Comprehensive analysis of small-RNA deep-sequencing libraries constructed from NIH 3T3 and S11 cells. (A) Table of sequence distribution after annotation according to the MHV-68 genome and the mouse genome. NIH 3T3−, uninfected NIH 3T3 cells; NIH 3T3+, MHV-68-infected NIH 3T3 cells (48 h after infection); S11−, untreated S11 cells; S11+, S11 cells treated with TPA (20 ng/ml for 48 h). (B) Schemes showing the abundances of MHV-68 and mouse sequences in NIH 3T3 and S11 small-RNA deep-sequencing libraries.

MHV-68 miRNAs are located directly after the vtRNA sequences. (A) Genomic locations of MHV-68 miRNAs, modified from reference 32. The first 6 kbp of the MHV-68 genome are shown. Filled triangles represent the 8 vtRNA sequences. M1 to M9 (in red) are the known MHV-68 miRNA precursors. M10 to M15 (in blue) are the 6 novel MHV-68 miRNA genes identified in this paper. ORF, open reading frame; TR, terminal repeat. (B to I) RNA folding structures of 8 vtRNA sequences and their subsequent miRNAs. Sequences are color coded as follows: green, the predicted anticodons of the vtRNA sequences (5); red, the known MHV-68 miRNAs; yellow, the novel star miRNAs of known precursors; blue, the novel miRNAs of novel MHV-68 miRNA precursors. The GenBank accession number of the MHV-68 genome and the genomic locations of the sequences are given at the left of each sequence.

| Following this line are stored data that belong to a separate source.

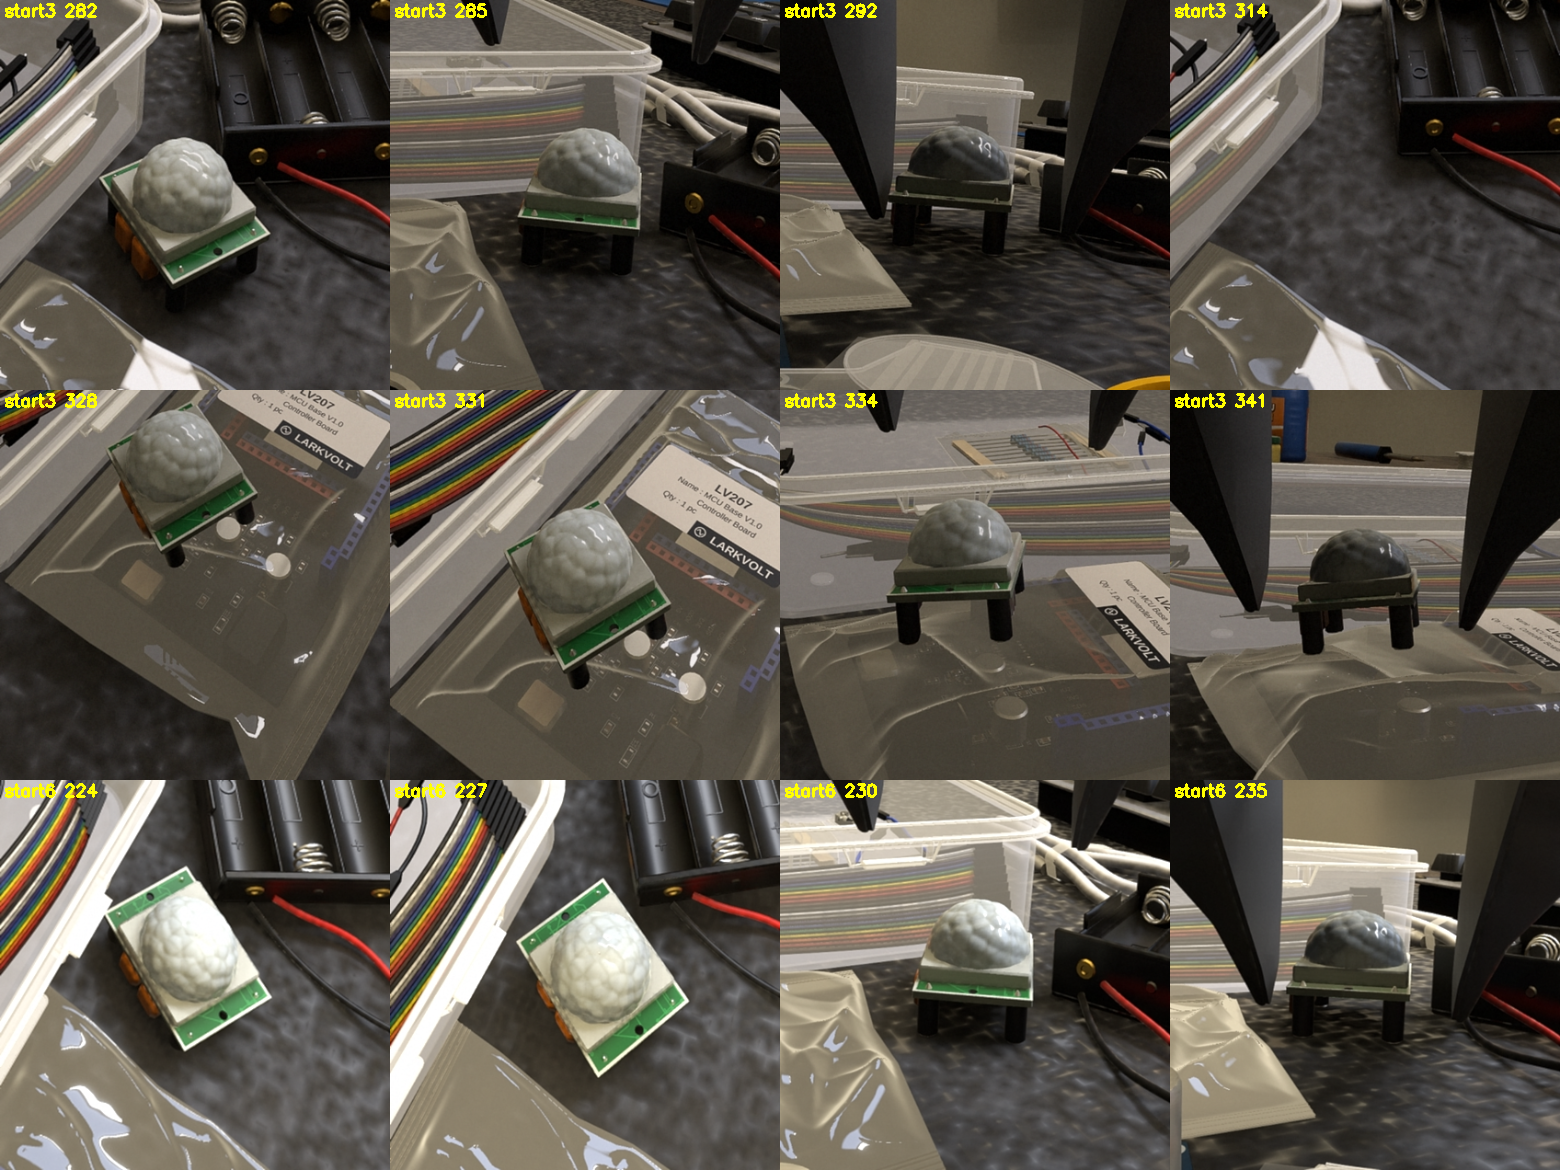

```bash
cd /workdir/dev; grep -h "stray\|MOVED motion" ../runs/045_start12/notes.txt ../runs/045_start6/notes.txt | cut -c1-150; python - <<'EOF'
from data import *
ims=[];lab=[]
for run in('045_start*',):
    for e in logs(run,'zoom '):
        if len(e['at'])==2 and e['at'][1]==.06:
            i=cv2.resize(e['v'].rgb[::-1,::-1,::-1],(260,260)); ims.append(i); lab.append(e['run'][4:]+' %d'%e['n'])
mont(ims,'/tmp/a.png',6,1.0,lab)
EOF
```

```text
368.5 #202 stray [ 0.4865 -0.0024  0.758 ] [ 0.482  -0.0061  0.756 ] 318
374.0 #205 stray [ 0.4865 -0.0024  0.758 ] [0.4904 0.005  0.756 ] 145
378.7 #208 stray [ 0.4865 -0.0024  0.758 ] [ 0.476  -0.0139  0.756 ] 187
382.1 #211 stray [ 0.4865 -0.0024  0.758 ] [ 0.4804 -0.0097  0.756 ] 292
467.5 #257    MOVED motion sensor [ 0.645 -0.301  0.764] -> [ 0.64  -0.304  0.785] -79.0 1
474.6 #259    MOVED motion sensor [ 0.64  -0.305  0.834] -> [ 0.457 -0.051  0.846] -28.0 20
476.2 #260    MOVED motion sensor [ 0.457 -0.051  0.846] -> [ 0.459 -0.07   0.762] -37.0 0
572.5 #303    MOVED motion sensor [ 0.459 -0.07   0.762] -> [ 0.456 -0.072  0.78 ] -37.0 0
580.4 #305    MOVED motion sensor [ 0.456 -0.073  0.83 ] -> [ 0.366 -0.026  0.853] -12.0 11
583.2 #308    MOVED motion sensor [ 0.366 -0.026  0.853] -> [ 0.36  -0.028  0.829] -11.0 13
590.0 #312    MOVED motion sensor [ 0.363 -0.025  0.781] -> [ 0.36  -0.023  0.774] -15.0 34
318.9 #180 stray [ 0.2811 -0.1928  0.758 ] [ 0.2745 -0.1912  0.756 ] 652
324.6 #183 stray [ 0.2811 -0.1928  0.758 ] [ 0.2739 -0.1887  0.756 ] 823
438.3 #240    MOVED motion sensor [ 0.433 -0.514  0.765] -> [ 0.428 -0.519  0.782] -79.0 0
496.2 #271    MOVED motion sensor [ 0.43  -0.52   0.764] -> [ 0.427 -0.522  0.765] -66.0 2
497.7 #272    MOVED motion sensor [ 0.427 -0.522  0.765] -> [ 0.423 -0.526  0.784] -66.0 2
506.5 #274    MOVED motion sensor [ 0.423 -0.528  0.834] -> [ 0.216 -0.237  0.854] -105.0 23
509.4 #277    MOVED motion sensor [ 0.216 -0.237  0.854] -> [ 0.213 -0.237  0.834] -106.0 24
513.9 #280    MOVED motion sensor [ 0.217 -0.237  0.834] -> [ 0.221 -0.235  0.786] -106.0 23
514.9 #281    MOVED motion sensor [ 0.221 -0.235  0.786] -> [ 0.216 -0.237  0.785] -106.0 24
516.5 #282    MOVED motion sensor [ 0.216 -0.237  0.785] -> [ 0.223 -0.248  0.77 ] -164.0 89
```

Validation of novel MHV-68 miRNAs. (A) Northern blot validation of novel MHV-68 miRNAs. RNAs were extracted from S11 total-cell lysates (lane 1), a control IP with anti-BrDU (lane 2), and an IP with anti-mAgo2 (monoclonal antibody 6F4) (lane 3) and were blotted onto a nylon membrane. Probes complementary to known or novel MHV-68 miRNAs were labeled and used for detection. Novel MHV-68 miRNAs are highlighted in blue. (B) Stem-loop qRT-PCR validation of the novel MHV-68 miRNA mghv-mir-M1-13. RNAs were extracted from total-cell lysates of S11 cells and from infected (+) or uninfected (−) Ag8 cells. The latter served as a negative control. The samples were subjected to stem-loop RT-qPCR as described in Materials and Methods. Data shown are means ± standard deviations for triplicate determinations. As positive controls, the expression of mghv-mir-M1-1 and that of the cellular miRNA mmu-miR-191 are also shown. (C) Generation of MHV-68 miRNAs in MHV-68-infected Dicer^−/− MEFs. Two independent clones of Dicer^−/− MEFs (lanes 2 and 4) were infected with MHV-68 in parallel with wild-type controls (lanes 1 and 3). Total RNAs were extracted and blotted onto a nylon membrane. Probes complementary to mghv-mir-M1-1 and mmu-mir-21 were labeled and used for detection. Probing against tRNA^Met served as a loading control.

(A and D) Cellular miRNA profiling of uninfected or MHV-68-infected NIH 3T3 cells and of untreated or TPA-treated S11 cells. Cellular miRNA levels were calculated and compared in the four deep-sequencing libraries. (A) Heat map depicting MHV-68-infected versus noninfected NIH 3T3 cells. (D) Heat map depicting TPA-treated versus untreated S11 cells. Only miRNAs that were more than 0.2% abundant in at least one library are shown. (B) Northern blot validation of cellular miRNAs upregulated after infection of NIH 3T3 cells. Total RNAs were extracted from uninfected (lane 1) or MHV-68-infected (lane 2) NIH 3T3 cells. RNAs were blotted onto a nylon membrane and were detected by labeled probes complementary to mmu-mir-16, mmu-mir-15b, or mghv-mir-M1-1. Probing against tRNA^Met served as a loading control. (C) Downregulation of BRCA-1 in MHV-68-infected NIH 3T3 cells. To analyze the expression of BRCA-1, RNAs were isolated from uninfected and MHV-68-infected NIH 3T3 cells 48 h after infection and were subjected to qRT-PCR using primers specific for BRCA-1 and 18S RNA. Data shown are means ± standard deviations for triplicate determinations.